И так, на возвышенности, они стояли втроем. Три молодых и сильных человека, которые не знают, что могут чего-то не суметь. Над будущей столицей великой империи вставало холодное северное солнце. Вдали грохотал бой. Еще пара мгновений и царь с его верными соратниками ринется туда, где быть его мечтам.

Меншиков пошатнулся и рухнул на землю.

– Господи! – воскликнула Лара и также быстро опустилась рядом с ним. – Его же ранили! – она быстро подняла испуганный взгляд на Петра, но тут же собралась. И забормотала себе под нос что-то невнятное.

Методично, словно делала это много раз, Лариса Константиновна стащила с Сашки мундир, своим коротким кинжалом, поморщившись, отрезала лоскут его рубашки. На миг замерла и стащила с себя пояс. Затянула его под раной.

– Есть вино или еще что?

Петр, словно снова был мальчишкой, бросился к столу, схватил початую бутылку. Он боялся за жизнь Алексашки, ведь не было у него теперь никого ближе и роднее. Верный друг, порой, куда ближе кровных родственников.
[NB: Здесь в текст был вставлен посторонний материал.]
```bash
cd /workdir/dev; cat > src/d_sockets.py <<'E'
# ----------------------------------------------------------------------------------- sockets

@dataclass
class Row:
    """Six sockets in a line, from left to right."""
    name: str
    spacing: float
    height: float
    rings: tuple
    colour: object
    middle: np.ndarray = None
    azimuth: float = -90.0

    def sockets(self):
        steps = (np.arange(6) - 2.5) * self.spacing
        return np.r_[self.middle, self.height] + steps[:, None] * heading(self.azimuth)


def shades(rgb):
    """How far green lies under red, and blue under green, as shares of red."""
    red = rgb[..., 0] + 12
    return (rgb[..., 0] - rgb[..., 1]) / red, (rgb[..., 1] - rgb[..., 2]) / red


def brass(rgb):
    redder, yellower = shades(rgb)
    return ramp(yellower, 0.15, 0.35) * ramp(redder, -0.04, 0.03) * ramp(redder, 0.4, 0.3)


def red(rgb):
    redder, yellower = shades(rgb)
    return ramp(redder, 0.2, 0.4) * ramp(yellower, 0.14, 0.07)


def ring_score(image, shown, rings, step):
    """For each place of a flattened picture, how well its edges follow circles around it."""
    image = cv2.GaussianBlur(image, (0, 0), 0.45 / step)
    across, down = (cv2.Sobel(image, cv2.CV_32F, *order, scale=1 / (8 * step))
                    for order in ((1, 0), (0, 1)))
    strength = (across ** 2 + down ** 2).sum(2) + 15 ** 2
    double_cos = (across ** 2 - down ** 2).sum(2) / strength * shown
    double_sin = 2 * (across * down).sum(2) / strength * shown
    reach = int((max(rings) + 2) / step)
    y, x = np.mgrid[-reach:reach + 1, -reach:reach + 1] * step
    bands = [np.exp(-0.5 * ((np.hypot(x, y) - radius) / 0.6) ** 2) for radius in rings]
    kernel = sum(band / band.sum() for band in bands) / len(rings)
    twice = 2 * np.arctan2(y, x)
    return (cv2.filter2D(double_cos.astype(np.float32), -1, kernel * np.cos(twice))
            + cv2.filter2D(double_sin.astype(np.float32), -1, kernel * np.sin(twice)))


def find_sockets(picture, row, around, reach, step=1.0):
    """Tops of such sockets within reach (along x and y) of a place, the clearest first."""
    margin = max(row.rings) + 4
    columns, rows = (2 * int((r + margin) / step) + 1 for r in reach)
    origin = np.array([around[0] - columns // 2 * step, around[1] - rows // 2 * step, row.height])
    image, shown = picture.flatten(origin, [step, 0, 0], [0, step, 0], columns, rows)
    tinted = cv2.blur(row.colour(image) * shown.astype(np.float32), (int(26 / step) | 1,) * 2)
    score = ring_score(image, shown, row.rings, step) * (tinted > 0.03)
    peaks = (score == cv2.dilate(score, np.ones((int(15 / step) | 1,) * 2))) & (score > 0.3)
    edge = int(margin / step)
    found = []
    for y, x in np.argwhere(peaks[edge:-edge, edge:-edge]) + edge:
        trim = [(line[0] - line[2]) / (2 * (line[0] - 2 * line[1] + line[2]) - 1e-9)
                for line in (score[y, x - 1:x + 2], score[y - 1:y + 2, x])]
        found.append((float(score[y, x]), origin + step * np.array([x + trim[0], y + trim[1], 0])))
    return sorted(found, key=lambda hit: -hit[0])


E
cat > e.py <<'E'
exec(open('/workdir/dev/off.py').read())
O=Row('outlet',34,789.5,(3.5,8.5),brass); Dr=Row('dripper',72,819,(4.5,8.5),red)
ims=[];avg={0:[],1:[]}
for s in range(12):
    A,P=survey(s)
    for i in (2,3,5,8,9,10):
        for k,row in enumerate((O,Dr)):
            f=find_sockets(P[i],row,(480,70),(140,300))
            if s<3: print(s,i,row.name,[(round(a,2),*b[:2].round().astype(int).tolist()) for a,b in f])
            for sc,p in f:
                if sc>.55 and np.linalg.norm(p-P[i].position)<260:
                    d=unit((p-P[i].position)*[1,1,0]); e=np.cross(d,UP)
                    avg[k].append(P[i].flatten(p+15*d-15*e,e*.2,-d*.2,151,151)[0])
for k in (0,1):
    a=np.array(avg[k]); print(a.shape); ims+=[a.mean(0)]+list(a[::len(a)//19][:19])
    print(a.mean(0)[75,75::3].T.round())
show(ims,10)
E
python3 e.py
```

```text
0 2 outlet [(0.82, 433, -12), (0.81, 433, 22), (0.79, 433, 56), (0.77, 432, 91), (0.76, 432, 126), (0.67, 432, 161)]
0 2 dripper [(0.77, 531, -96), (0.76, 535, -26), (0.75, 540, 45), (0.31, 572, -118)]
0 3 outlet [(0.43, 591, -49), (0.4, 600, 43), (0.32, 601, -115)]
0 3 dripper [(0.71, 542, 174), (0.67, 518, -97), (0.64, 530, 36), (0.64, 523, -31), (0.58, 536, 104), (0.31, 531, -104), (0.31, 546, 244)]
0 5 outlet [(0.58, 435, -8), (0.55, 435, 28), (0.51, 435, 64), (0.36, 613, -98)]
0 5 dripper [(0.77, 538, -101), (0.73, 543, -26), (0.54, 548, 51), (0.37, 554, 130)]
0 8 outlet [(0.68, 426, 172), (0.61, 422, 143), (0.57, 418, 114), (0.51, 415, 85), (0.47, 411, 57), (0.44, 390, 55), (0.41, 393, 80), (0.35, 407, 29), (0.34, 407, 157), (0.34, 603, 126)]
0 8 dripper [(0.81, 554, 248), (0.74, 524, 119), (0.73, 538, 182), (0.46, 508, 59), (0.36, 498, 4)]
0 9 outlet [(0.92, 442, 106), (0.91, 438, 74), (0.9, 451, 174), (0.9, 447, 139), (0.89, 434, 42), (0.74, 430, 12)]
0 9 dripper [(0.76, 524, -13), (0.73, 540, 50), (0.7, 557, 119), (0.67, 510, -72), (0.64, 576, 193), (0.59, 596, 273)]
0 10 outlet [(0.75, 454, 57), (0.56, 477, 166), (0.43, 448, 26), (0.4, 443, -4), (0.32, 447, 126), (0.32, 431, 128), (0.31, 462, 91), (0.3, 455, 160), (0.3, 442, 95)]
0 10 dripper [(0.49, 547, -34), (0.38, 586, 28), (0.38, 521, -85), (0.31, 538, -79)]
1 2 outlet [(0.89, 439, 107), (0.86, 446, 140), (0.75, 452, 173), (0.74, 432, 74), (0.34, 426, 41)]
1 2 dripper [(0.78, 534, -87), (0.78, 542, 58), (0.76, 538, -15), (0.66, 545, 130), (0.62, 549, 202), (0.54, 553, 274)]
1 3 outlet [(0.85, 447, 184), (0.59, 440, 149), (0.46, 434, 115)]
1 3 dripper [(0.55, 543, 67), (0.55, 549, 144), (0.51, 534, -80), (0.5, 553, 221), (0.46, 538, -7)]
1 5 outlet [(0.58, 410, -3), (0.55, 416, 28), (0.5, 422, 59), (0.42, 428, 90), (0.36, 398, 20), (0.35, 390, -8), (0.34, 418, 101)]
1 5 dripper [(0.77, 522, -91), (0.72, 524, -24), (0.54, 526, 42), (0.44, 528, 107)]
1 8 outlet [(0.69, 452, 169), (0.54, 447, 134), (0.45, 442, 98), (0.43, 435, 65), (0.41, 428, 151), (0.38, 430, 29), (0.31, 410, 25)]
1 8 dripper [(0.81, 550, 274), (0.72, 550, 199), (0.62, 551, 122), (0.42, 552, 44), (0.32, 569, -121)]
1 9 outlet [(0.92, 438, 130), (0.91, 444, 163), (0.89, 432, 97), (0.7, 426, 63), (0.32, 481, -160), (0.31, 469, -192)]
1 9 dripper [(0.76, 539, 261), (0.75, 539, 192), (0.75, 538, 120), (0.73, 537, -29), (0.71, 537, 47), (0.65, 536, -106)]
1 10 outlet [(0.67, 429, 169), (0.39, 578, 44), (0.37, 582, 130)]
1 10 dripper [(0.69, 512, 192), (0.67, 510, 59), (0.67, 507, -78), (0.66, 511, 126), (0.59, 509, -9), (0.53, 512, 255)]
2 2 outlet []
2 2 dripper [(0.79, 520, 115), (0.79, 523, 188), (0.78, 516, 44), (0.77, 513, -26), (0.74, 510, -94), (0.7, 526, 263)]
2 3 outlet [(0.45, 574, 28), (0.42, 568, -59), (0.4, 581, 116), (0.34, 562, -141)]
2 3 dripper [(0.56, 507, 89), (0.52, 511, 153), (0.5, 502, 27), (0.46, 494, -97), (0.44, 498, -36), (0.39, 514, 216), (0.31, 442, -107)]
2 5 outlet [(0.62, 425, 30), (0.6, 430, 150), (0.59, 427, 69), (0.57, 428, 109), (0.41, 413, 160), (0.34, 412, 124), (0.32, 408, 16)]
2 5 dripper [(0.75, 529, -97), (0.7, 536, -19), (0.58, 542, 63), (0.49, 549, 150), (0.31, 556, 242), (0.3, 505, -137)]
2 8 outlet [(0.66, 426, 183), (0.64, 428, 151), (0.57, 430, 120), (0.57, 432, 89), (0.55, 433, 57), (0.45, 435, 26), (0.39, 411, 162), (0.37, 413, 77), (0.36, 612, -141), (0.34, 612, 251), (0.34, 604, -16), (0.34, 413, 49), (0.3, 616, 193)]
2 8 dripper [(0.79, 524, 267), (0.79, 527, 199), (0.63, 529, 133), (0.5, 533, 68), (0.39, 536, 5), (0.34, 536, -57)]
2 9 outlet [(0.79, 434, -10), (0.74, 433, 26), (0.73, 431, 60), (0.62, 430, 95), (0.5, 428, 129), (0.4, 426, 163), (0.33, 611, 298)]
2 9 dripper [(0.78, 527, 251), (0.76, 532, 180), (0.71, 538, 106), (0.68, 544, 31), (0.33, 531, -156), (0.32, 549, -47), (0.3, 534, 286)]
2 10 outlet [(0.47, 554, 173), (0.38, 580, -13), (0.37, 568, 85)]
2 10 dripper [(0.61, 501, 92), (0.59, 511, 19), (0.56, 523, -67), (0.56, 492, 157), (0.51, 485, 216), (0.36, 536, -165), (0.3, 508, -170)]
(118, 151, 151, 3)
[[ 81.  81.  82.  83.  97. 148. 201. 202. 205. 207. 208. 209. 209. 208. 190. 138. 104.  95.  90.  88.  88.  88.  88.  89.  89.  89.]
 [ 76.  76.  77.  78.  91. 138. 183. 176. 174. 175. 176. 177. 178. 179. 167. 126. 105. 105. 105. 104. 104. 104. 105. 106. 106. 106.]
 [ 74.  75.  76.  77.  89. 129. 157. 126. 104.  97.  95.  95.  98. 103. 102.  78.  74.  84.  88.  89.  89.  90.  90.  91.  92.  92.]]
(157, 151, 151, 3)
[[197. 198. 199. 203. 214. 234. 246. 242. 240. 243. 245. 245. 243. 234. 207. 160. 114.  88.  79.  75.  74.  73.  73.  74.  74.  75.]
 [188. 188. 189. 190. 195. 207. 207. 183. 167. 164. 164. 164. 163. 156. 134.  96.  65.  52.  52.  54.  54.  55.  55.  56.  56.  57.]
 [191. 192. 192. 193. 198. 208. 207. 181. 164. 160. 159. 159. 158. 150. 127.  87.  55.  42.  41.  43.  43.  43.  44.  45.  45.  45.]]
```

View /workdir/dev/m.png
Закончив медицинское дело, Лара откинулась на спину и развалилась прямо на земле. Кто бы мог подумать, что самым лучшим решением за всю ее жизнь, будет решение пойти учиться водить в XXI веке.


***

По мрачным сеням разносилась не менее мрачная музыка. Если бы сейчас кто угодно заглянул в старый заброшенный терем, некогда блистательный и сказочный, сейчас бы точно ощутил себя в кошмаре. На самой окраине Москвы обосновался темный маг. Об этом было известно каждому, но не всякий в это верил. В любом случае, никому не было доподлинно известно, кто именно приобрел гиблое место, в котором, по многочисленным уверениям крестьян, обитали души неупокоенных хозяев терема.
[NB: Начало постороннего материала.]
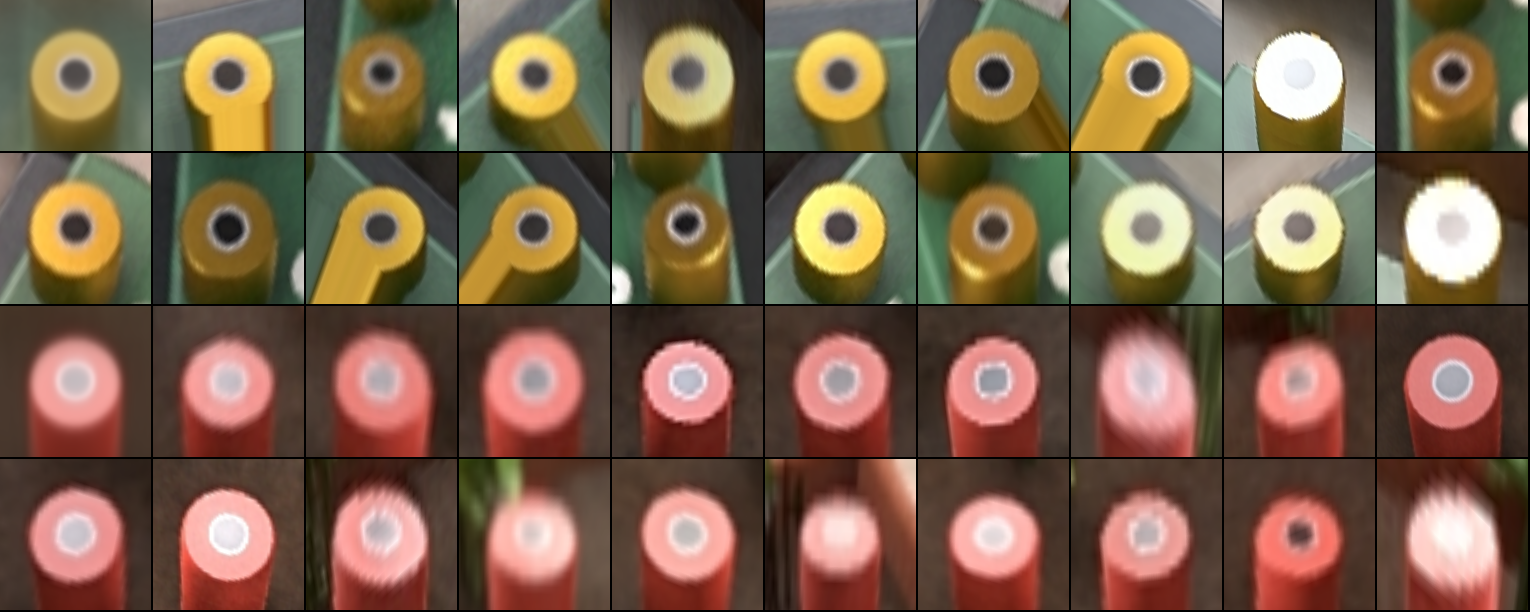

Несмотря на то, что у дома хозяин появился еще до поста, с наступлением лета, место не стало более обжитым. Быть может и на клавесине играл не человек, а призрак.

Скрипнула входная дверь, а затем и половицы. Кто-то спешил в барские комнаты. Ефимия замялась, поняв, что господин на ее появление никакого внимания не обратил. Она знала, что граф приходит в ярость, когда его отрывают от музицирования. А у Ефимки кровь стыла от этих жутких звуков. Отчего не могла она отыскать работу в нормальном доме, у нормальных хозяев?

В тоску ее вгоняли темные шторы и отсутствие света в комнатах. Ефимия была привычна к тому, что в Москве рано темнеет и ночи темные-темные, практически непросветные, но в доме, в который ей пришлось устроиться служить, словно еще темнее было, как будто бы граф в себя весь свет и радость втягивал, оставляя лишь страх и тревогу.

– Долго мяться собираешься? – не отрываясь от клавиш обратился он к прислужнице.

– Простите, хозяин, – не поднимая на него взгляда, Ефимия подбежала и вытянула руку с конвертом. – Просили доставить…

– Наконец-то! – граф резко встал на ноги и жуткой вытянутой тенью возвысился над хрупкой Ефимкой.

Она с ним седой сделается. Ей едва ли исполнилось семнадцать, а она уже уверена была, что в темных волосах завелась седина.

Тонкими длинными пальцами, холодными, как у нежити, граф Орвил выхватил письмо. Внимательно ознакомился с содержанием и усмехнулся. Все это время Ефимка стояла, не смея пошевелиться и поднять глаза на хозяина.

– Что же ты все при мне робеешь, – он приподнял ее подбородок кончиком указательного пальца. – Неужто видала, как я убивал кого? – он улыбнулся, а по спине Ефимки побежали мурашки.

Граф Орвил был страшно красив. Бледен и худощав. Явно не юноша, но и не старик. С длинными черными волосами. У него был приятный голос, а вот манера говорить – пугала. Ефимия могла бы влюбиться в своего хозяина, если бы так сильно его не боялась.